In topology,Let $X = (0,1) ∪ \{2\}$ and let $d_7: X \times X\to [0,∞)$ be a function defined formulas: $$ d_7(x,y)=\cases{|x-y| & if $x ∈ (0,1)$ and $y ∈ (0,1)$\\7 & if $x=2$ and $y ∈(0,1)$\\ 7& if $x ∈(0,1)$ and $y=2$\\0& if $x=2$ and $y=2$} $$ Please check if $d_7$ is a distance function on $X$.
Does anybody explain and solve this question ?
Yes, $d_7$ is a distance function, because for each $x,y,z\in X$ we have $d_7(x,y)=0$ iff $x=y$, $d_7(x,y)=d_7(y,x)$, and $d_7(x,z)\le d_7(x,y)+d_7 (y,z)$. The first two properties are easy to check while looking at the definition on $d_7$. The last inequality clearly holds when $x,y,z\in (0,1)$, because then it is the triangle inequality for the standard distance on $\Bbb R$. If $d_7(x,y)=7$ or $d_7(y,z)=7$ then the inequality holds, because anyway $d_7(x,z)\le 7$. The remaining case is $x=y=z=2$, in which the inequality holds trivially.

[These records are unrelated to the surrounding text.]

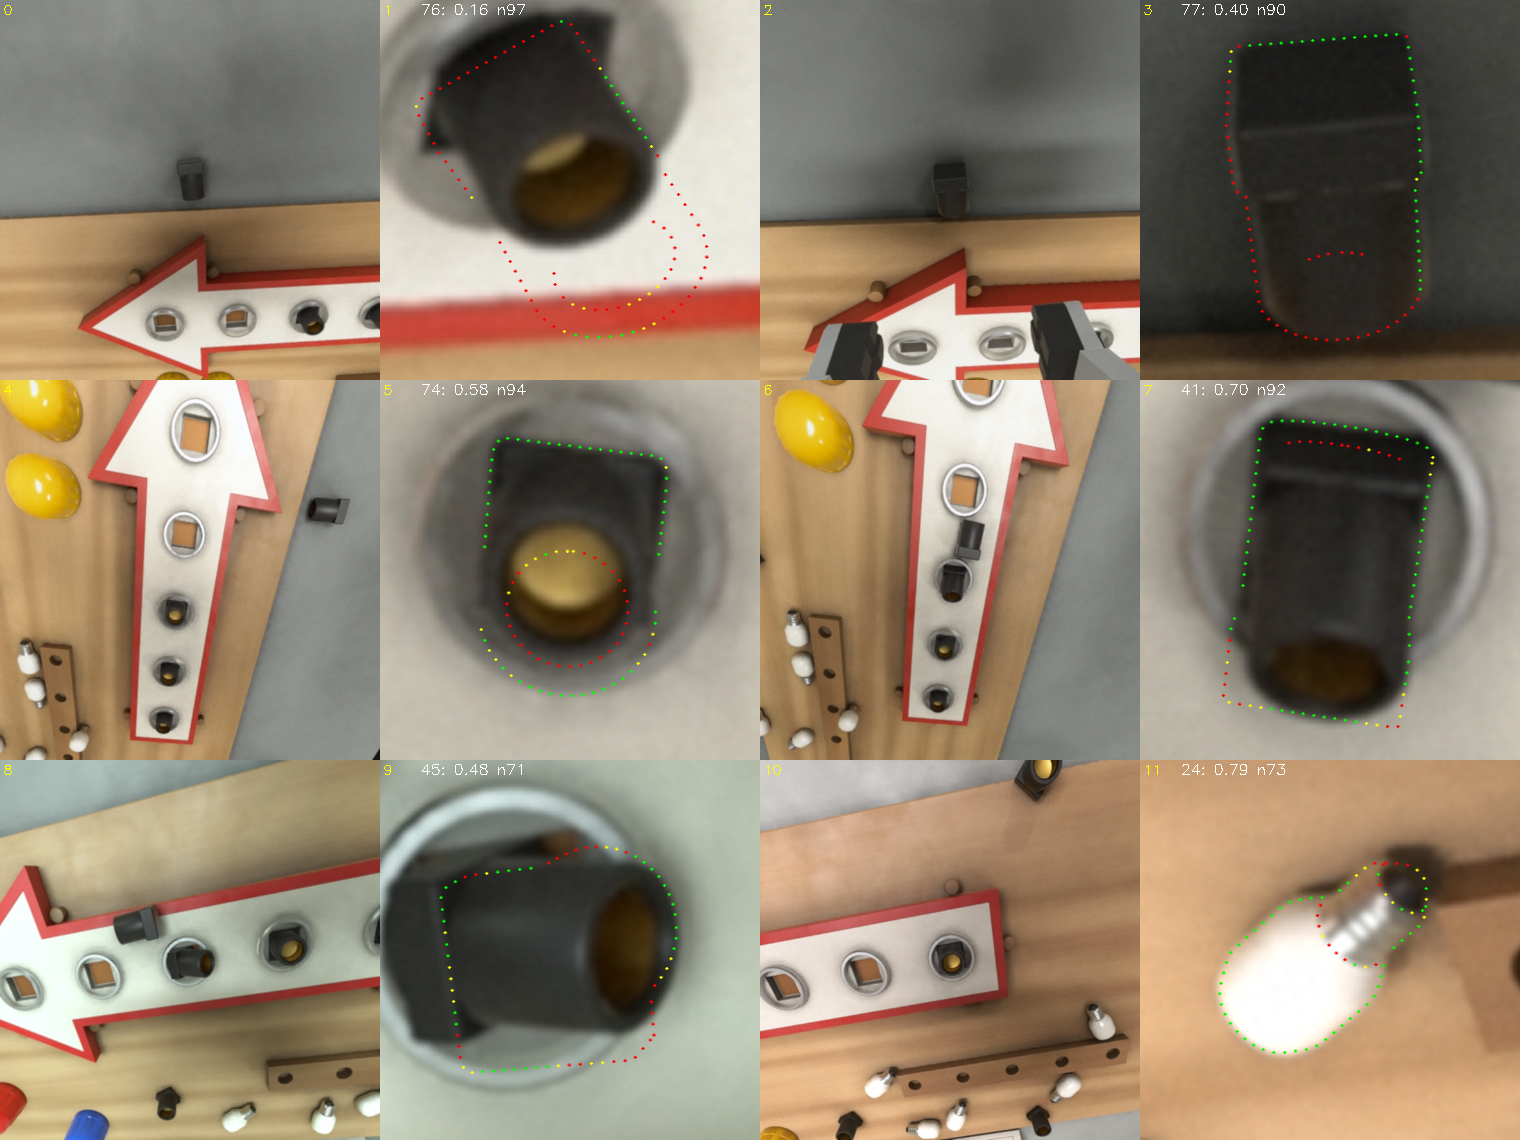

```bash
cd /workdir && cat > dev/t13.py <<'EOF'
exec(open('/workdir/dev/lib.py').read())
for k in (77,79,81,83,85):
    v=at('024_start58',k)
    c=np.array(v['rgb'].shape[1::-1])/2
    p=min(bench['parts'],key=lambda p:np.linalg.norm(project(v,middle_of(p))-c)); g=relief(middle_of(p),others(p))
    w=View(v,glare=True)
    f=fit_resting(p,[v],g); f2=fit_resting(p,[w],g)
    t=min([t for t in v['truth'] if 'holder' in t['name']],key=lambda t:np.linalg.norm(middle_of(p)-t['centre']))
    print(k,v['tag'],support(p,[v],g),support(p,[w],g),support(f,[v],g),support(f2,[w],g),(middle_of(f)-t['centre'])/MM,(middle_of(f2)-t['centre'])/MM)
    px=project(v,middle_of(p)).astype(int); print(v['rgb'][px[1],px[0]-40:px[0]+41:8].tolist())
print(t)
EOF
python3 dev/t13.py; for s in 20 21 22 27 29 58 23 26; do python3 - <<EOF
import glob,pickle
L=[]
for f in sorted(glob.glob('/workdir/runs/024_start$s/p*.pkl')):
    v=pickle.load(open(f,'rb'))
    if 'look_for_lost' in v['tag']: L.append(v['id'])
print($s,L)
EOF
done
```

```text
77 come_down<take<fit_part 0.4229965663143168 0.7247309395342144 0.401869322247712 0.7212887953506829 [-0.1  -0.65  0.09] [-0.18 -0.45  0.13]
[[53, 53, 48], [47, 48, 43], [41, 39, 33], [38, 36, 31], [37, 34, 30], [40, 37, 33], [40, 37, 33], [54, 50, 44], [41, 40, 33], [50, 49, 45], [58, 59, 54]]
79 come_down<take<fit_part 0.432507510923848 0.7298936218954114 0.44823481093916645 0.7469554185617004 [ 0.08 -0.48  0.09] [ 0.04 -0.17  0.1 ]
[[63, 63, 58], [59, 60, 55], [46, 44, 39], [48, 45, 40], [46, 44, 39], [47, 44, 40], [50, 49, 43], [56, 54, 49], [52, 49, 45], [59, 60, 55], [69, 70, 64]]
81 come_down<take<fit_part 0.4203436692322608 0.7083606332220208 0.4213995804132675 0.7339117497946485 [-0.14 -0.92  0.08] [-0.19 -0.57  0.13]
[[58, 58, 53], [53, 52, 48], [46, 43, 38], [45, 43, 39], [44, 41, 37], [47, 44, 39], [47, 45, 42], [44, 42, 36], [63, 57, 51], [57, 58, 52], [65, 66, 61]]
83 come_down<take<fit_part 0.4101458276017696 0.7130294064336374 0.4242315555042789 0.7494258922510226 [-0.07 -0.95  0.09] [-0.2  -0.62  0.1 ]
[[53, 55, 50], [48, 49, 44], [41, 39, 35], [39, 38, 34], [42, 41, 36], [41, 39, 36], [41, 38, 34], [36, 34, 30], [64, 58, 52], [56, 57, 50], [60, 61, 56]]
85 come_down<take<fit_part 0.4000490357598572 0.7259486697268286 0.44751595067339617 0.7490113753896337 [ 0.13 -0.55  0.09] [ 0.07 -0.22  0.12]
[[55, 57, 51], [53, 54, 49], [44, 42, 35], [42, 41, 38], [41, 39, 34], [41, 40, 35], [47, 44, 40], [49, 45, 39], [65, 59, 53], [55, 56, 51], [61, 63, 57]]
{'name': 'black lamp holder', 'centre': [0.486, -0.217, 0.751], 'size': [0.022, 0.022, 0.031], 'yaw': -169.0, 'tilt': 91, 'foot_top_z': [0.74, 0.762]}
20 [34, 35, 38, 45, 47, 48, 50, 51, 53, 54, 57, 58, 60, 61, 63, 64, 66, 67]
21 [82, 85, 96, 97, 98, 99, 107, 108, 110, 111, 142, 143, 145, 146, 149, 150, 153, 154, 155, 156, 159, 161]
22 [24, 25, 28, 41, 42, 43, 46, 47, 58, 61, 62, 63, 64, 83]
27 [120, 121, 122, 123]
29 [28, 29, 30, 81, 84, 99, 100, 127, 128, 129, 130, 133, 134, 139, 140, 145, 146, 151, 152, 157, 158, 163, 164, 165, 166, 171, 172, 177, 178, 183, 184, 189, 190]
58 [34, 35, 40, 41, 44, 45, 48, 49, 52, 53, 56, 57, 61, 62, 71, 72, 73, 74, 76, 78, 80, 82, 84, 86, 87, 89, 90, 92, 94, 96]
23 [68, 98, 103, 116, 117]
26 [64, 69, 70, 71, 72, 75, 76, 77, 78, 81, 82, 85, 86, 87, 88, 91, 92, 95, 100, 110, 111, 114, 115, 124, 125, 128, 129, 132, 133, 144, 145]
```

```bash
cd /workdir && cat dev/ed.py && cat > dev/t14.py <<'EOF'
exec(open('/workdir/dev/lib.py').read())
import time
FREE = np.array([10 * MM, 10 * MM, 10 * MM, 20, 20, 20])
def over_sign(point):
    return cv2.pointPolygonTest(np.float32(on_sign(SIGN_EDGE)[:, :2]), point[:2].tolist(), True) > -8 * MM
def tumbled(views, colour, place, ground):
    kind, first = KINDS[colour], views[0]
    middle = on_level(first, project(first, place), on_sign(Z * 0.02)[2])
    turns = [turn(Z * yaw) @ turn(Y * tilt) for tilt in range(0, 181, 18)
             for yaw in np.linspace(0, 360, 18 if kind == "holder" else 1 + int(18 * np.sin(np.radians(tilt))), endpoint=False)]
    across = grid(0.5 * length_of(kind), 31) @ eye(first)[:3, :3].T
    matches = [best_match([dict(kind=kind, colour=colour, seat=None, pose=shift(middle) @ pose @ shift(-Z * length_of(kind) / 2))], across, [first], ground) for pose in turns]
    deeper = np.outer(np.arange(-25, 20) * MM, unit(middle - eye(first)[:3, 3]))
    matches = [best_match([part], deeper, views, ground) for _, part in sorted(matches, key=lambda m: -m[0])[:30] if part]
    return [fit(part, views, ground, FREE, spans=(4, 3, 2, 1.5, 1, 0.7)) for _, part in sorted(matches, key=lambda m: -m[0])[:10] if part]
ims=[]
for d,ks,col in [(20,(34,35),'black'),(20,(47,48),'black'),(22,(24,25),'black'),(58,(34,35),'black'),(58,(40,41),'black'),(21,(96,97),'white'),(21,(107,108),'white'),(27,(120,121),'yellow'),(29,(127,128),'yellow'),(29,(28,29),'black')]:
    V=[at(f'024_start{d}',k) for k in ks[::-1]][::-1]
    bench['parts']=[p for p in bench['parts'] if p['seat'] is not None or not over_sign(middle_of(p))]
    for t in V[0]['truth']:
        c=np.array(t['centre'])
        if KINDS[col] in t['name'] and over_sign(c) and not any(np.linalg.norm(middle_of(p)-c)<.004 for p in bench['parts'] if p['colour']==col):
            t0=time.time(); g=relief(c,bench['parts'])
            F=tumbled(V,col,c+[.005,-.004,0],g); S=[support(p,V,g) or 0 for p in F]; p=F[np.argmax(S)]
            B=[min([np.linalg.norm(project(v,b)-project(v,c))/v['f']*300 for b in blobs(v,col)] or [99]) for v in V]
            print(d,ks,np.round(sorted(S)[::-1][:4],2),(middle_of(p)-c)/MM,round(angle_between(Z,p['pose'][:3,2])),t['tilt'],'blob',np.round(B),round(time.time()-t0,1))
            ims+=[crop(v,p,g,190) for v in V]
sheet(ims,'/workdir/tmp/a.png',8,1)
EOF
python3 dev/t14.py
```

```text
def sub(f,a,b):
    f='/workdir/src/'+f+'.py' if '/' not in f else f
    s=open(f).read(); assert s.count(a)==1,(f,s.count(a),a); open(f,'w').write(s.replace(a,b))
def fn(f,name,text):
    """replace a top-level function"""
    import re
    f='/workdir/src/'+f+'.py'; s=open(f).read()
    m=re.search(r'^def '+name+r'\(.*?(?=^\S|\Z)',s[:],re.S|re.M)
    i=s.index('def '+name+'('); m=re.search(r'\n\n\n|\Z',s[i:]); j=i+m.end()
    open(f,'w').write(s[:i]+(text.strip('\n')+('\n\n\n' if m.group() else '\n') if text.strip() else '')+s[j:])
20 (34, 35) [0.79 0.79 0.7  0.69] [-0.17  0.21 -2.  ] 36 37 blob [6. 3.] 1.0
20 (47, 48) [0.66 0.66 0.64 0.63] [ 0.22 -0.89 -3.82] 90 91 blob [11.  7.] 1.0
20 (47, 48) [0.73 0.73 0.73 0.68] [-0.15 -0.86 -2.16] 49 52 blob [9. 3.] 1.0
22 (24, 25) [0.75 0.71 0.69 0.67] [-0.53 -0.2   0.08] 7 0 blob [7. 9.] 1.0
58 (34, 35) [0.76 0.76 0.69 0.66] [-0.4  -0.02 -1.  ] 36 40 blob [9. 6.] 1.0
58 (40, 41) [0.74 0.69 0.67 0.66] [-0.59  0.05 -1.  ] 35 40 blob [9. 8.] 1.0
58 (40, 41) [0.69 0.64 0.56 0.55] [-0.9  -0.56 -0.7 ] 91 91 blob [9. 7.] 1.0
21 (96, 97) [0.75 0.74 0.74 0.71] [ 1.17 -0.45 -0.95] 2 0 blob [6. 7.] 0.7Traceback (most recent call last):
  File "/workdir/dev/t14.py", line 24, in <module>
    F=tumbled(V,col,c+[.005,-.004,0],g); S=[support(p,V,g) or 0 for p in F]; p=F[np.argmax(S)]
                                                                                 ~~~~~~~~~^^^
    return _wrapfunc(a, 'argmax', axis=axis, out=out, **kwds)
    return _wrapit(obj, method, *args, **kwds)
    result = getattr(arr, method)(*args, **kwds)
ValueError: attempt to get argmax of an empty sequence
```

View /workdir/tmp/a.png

We have to show that $d_7(x,y)+d_7 (y,z)\ge d_7(x,z)$ for each $x,y,z\in X$. The following cases are possible.
1) $x,y,z\in (0,1)$. Then $d_7(x,z)=|x-z|$, $d_7(x,y)=|x-y|$, and $d_7(y,z)=|y-z|$. Then $d_7(x,z)\le d_7(x,y)+d_7 (y,z)$ because $|a|+|b|\ge |a+b| $ for all real $a$ and $b$, so $$|x-y|+|y-z|\ge |(x-y)+(y-z)|=|x-z|.$$
2) $x\in (0,1)$, $y=2$ or $y\in (0,1)$, $x=2$. Then $d_7(x,y)+d_7(y,z)\ge d_7(x,y)=7\ge d_7(x,z)$.
3) $z\in (0,1)$, $y=2$ or $y\in (0,1)$, $z=2$. Then $d_7(x,y)+d_7(y,z)\ge d_7(y,z)=7\ge d_7(x,z)$.
4) $x=y=z=2$. Then $d_7(x,y)+d_7(y,z)=0+0=0=d_7(x,z)$.